The origins of this particular passage stem from what constitutes the “general welfare” of a prisoner of war. Adequate food, shelter, and medical care is obviously an important concern. But if those needs are met, the pressing need of the soldier might instead be the welfare of their friends or relatives; if, say, they desire to correspond with them, the armed forces holding them have, on paper, a responsibility to provide that opportunity to the prisoner. So, by this logic, the mental and emotional wellbeing of a prisoner of war is just as valid and important as their physical wellbeing. Very honorable, indeed.

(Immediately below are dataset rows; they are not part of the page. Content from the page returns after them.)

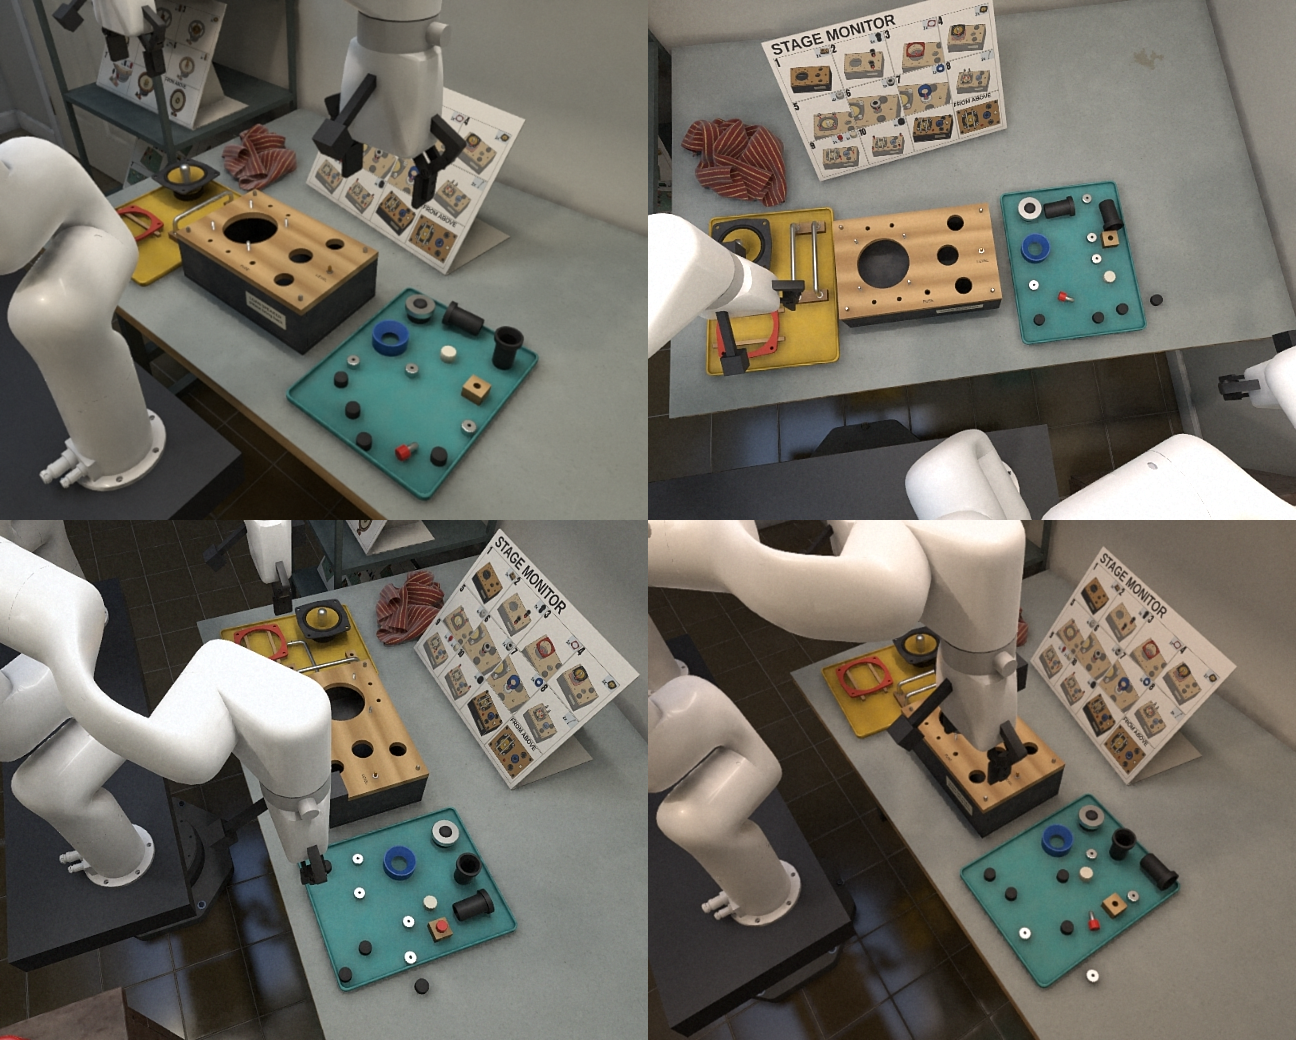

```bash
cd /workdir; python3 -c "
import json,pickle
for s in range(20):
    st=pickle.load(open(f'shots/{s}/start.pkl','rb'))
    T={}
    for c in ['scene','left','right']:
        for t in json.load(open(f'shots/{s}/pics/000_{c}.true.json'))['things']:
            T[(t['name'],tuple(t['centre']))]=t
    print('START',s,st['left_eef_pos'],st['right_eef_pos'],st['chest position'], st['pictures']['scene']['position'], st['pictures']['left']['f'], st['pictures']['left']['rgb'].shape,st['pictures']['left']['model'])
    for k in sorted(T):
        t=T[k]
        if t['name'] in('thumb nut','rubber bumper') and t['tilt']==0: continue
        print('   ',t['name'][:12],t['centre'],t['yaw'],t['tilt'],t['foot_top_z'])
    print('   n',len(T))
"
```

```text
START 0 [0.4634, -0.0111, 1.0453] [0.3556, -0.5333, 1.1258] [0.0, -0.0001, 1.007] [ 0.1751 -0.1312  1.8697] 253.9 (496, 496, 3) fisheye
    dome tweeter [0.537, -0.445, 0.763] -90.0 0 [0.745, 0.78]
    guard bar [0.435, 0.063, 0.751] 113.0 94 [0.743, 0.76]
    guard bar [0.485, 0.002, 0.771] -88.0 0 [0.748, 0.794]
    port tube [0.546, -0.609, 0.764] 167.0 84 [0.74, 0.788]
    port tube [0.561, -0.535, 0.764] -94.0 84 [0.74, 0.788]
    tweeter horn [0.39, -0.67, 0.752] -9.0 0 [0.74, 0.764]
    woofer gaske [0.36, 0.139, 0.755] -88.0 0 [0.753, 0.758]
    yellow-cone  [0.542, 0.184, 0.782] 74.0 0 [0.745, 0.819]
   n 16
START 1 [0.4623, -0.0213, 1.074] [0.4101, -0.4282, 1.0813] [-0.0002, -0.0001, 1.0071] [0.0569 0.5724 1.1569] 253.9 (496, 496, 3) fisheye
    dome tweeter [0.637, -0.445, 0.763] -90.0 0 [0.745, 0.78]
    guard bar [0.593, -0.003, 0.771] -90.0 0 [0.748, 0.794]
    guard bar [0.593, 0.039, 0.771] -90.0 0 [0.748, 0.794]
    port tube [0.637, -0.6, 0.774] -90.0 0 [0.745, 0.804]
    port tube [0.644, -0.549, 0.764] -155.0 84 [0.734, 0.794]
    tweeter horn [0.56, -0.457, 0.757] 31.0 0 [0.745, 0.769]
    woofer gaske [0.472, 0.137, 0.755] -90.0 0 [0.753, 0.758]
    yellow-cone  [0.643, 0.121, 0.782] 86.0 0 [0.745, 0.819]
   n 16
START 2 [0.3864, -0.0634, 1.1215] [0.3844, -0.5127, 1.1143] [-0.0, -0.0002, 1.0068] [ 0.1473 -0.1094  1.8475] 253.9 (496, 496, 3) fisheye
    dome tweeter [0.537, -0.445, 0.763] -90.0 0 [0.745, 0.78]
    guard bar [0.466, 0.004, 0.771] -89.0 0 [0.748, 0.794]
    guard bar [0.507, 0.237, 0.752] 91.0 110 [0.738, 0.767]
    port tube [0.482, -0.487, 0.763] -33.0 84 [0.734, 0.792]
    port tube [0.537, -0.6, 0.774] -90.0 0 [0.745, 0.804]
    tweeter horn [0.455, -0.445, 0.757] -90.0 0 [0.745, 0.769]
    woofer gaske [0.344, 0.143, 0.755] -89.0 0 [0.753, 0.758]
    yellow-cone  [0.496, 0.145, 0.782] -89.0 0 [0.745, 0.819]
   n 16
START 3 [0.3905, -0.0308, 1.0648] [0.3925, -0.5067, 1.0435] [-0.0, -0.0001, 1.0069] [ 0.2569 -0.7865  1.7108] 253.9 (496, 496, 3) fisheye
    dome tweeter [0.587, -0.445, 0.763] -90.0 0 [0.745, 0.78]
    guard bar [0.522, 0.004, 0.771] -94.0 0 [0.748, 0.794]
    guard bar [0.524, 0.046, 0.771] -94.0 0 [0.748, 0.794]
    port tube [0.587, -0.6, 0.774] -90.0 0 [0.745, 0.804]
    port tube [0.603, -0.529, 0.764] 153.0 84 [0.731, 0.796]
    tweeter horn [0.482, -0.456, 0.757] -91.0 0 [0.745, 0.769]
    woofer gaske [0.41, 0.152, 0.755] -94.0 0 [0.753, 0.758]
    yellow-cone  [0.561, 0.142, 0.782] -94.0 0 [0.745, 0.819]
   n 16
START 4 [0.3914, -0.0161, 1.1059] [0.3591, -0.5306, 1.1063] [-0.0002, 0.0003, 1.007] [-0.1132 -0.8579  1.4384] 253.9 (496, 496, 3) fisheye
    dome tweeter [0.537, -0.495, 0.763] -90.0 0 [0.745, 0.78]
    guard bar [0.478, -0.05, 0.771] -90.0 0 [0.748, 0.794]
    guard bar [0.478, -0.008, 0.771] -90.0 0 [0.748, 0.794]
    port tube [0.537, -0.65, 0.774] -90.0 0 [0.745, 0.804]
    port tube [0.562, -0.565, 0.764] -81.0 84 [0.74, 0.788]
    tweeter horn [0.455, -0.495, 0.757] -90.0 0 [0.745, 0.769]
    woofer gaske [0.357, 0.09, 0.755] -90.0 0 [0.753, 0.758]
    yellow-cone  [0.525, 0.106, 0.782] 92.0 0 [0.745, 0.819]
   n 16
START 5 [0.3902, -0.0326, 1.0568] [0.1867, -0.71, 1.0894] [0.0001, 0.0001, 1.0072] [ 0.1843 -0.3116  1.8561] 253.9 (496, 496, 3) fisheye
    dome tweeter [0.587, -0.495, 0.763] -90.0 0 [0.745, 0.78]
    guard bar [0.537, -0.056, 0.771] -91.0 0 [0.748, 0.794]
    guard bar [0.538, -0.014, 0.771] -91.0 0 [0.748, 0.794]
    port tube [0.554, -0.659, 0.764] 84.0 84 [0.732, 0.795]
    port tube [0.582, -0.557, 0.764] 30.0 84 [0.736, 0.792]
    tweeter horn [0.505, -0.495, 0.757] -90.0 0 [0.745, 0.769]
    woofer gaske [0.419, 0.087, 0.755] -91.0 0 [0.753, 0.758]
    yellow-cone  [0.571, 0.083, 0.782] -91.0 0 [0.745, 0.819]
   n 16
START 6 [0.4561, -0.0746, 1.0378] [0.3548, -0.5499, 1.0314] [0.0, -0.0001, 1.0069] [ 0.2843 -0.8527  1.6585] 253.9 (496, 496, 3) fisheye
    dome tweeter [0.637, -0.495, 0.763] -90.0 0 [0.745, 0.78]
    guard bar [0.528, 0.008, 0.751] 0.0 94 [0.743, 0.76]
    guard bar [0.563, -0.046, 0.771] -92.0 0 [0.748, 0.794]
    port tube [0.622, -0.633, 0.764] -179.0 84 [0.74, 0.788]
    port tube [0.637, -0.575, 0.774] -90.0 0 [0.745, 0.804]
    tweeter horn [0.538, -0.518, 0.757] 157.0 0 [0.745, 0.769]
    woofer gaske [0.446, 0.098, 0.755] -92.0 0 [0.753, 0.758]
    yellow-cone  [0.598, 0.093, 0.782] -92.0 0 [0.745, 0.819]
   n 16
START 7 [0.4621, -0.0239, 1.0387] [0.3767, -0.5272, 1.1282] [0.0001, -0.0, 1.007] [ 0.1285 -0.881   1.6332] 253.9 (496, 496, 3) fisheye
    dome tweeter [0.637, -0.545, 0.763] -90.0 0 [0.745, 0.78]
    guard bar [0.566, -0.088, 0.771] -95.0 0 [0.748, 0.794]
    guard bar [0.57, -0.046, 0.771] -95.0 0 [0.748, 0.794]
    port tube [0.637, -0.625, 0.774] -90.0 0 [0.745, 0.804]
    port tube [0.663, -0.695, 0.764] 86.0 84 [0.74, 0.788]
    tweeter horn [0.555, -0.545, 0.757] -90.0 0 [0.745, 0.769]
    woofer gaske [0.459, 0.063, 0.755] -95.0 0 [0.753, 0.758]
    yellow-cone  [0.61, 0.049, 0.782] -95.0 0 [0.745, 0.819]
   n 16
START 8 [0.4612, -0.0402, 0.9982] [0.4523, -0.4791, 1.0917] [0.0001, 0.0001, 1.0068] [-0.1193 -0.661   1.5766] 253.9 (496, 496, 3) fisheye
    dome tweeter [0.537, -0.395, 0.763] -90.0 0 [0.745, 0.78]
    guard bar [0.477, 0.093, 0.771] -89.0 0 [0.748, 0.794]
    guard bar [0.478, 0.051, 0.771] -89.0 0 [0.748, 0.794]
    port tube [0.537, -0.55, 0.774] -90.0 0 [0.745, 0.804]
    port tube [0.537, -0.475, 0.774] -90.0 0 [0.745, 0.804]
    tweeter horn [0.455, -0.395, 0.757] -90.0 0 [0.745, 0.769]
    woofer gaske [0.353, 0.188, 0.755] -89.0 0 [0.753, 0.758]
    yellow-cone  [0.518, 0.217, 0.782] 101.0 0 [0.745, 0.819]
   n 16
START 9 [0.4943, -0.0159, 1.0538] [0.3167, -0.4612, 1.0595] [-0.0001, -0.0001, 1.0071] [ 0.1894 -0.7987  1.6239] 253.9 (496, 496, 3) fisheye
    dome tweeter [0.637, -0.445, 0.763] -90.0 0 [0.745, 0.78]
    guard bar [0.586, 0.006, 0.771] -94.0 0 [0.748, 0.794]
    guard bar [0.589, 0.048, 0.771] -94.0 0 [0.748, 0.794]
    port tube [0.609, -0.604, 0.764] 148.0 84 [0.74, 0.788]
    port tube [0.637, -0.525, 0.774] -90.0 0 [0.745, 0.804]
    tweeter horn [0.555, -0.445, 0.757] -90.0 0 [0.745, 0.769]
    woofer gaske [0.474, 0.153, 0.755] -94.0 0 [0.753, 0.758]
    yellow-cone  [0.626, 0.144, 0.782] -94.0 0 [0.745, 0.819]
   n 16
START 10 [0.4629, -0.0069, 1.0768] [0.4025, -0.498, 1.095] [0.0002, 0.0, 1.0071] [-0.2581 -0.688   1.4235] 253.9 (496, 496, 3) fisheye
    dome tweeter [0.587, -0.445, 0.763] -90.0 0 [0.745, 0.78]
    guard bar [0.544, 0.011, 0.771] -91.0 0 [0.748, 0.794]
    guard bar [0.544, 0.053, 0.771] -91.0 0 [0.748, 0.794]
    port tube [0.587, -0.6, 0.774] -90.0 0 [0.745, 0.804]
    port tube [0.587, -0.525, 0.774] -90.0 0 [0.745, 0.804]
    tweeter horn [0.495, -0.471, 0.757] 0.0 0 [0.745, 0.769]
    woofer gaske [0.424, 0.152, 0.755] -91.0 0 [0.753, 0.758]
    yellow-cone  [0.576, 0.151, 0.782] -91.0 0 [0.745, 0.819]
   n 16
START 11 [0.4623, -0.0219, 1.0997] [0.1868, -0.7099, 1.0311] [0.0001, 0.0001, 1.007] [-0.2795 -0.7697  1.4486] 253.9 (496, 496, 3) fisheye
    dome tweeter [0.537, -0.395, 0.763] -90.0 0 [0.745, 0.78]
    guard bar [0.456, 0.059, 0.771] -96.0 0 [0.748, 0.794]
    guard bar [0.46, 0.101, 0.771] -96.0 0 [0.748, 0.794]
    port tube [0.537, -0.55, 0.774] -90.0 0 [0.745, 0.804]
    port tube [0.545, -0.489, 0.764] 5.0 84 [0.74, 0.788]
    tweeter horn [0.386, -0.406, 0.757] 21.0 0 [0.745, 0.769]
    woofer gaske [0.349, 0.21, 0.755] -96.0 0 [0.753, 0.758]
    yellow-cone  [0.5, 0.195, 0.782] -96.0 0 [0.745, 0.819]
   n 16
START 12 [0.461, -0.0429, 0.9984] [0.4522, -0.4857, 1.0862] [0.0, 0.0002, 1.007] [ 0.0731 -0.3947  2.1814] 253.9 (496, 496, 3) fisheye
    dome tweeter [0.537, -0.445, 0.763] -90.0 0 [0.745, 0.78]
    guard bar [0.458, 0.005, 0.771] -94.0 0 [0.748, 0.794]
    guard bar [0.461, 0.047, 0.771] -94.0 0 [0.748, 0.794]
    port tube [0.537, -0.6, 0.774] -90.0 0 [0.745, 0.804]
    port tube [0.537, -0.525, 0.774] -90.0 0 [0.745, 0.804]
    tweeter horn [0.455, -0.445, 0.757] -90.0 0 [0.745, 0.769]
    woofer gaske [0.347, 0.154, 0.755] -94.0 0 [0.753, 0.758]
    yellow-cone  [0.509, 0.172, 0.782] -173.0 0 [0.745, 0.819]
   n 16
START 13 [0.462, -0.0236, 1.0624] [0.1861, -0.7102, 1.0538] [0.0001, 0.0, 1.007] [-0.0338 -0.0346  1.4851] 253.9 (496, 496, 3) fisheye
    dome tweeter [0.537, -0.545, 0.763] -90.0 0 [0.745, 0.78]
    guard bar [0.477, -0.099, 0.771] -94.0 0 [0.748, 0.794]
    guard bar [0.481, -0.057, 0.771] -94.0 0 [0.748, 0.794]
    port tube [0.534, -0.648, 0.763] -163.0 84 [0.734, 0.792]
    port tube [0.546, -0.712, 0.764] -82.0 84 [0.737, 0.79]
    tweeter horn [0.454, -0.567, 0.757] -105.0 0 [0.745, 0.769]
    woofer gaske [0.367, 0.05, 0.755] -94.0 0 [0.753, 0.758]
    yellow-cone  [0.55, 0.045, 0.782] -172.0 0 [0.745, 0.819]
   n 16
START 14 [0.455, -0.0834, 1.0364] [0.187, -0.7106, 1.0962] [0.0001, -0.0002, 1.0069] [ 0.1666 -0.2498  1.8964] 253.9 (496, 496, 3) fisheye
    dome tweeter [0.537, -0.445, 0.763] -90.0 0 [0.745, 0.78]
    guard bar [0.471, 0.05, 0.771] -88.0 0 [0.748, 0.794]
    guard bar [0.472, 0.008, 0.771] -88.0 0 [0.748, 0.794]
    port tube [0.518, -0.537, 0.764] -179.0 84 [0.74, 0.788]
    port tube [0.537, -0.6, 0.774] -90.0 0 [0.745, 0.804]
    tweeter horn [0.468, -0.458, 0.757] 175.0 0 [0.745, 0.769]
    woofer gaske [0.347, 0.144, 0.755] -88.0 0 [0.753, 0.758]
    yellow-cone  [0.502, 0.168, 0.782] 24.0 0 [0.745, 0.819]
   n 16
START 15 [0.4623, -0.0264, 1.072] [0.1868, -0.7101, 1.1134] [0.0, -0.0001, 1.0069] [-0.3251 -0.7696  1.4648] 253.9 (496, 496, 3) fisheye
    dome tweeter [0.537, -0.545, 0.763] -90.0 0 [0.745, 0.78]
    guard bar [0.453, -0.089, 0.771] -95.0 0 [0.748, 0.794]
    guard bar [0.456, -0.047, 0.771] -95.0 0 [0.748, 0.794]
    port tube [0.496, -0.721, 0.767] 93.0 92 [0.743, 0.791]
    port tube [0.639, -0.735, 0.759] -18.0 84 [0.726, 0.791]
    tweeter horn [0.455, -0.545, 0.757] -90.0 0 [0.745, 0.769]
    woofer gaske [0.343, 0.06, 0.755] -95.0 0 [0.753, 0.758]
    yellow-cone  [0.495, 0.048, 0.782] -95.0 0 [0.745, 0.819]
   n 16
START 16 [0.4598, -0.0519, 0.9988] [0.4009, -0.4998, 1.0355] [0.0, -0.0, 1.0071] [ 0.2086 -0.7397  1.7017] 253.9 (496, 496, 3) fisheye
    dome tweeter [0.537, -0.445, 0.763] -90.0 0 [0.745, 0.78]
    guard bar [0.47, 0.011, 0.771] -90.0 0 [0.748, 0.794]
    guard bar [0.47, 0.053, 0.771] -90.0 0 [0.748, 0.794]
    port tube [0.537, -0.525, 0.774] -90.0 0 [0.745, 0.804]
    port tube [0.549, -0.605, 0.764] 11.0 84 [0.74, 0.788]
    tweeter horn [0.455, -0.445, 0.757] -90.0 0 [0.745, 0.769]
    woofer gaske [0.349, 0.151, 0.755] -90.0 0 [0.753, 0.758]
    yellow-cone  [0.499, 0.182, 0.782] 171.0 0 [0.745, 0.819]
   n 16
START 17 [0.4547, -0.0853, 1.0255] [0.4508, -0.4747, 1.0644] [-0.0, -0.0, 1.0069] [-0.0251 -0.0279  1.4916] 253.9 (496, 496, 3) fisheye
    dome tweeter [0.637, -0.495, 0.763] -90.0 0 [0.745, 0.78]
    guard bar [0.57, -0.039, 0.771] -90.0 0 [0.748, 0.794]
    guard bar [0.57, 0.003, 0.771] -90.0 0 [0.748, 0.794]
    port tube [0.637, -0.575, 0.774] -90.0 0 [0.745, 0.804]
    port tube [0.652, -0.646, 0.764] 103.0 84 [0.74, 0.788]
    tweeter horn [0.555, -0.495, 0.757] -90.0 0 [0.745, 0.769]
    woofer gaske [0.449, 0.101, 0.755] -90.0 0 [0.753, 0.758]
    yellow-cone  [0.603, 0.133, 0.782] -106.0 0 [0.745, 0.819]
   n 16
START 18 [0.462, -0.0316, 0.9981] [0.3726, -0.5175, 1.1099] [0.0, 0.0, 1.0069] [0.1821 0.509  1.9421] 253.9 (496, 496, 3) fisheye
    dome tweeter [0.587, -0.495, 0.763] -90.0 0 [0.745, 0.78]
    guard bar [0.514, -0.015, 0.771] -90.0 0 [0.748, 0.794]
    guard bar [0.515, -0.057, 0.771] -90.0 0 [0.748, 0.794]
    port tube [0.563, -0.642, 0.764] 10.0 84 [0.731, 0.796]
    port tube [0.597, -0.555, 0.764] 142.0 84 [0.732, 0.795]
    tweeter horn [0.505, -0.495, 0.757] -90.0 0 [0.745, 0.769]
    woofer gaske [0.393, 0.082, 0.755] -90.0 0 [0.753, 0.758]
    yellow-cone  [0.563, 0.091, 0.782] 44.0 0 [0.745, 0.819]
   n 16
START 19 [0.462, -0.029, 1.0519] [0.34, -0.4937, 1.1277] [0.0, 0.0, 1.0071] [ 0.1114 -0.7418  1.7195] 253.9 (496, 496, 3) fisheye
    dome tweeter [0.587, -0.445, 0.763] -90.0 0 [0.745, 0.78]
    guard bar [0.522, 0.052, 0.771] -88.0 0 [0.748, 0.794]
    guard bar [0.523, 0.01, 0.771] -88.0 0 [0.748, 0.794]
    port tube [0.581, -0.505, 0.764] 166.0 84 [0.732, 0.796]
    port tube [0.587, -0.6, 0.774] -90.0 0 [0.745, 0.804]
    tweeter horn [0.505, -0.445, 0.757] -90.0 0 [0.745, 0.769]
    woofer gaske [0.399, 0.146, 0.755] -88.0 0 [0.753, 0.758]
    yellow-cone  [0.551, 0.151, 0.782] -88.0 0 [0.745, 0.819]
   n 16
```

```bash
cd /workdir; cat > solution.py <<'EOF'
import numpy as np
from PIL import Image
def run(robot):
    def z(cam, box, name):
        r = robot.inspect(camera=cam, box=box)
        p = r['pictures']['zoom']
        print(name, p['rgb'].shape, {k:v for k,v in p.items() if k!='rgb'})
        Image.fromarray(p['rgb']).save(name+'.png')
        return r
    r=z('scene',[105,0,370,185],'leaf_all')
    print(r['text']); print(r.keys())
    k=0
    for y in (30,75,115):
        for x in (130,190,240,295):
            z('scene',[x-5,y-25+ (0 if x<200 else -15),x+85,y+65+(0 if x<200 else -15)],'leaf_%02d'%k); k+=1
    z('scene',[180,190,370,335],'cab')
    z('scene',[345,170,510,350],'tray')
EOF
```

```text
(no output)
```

At the time of the Third Geneva Conventions, when this passage was written, not everyone agreed with it. The German delegation – it was still Weimar Germany, hold your comments – suggested that the passage be replaced with one protecting soldiers from, “death, wounds, bad treatment, robbery, injuries, and public curiosity.” But that was pushed down in favor of the more specific language of being against insults. The general principle behind it was that prisoners should, at all times, be treated with humanity, because imprisonment by a war enemy is not supposed to be a punishment. So the next time someone makes fun of you for being a snowflake, simply respond that feelings are protected by the Geneva Conventions.

And that’s five surprising actions that are technically war crimes. We hope that we surprised you at least once in this post, and that you learned a thing or two about the conduct of wars, particularly since we seem so keen on bringing them back recently. Maybe you should brush up on your Geneva Conventions knowledge; after all, like this post, they’re all publicly available.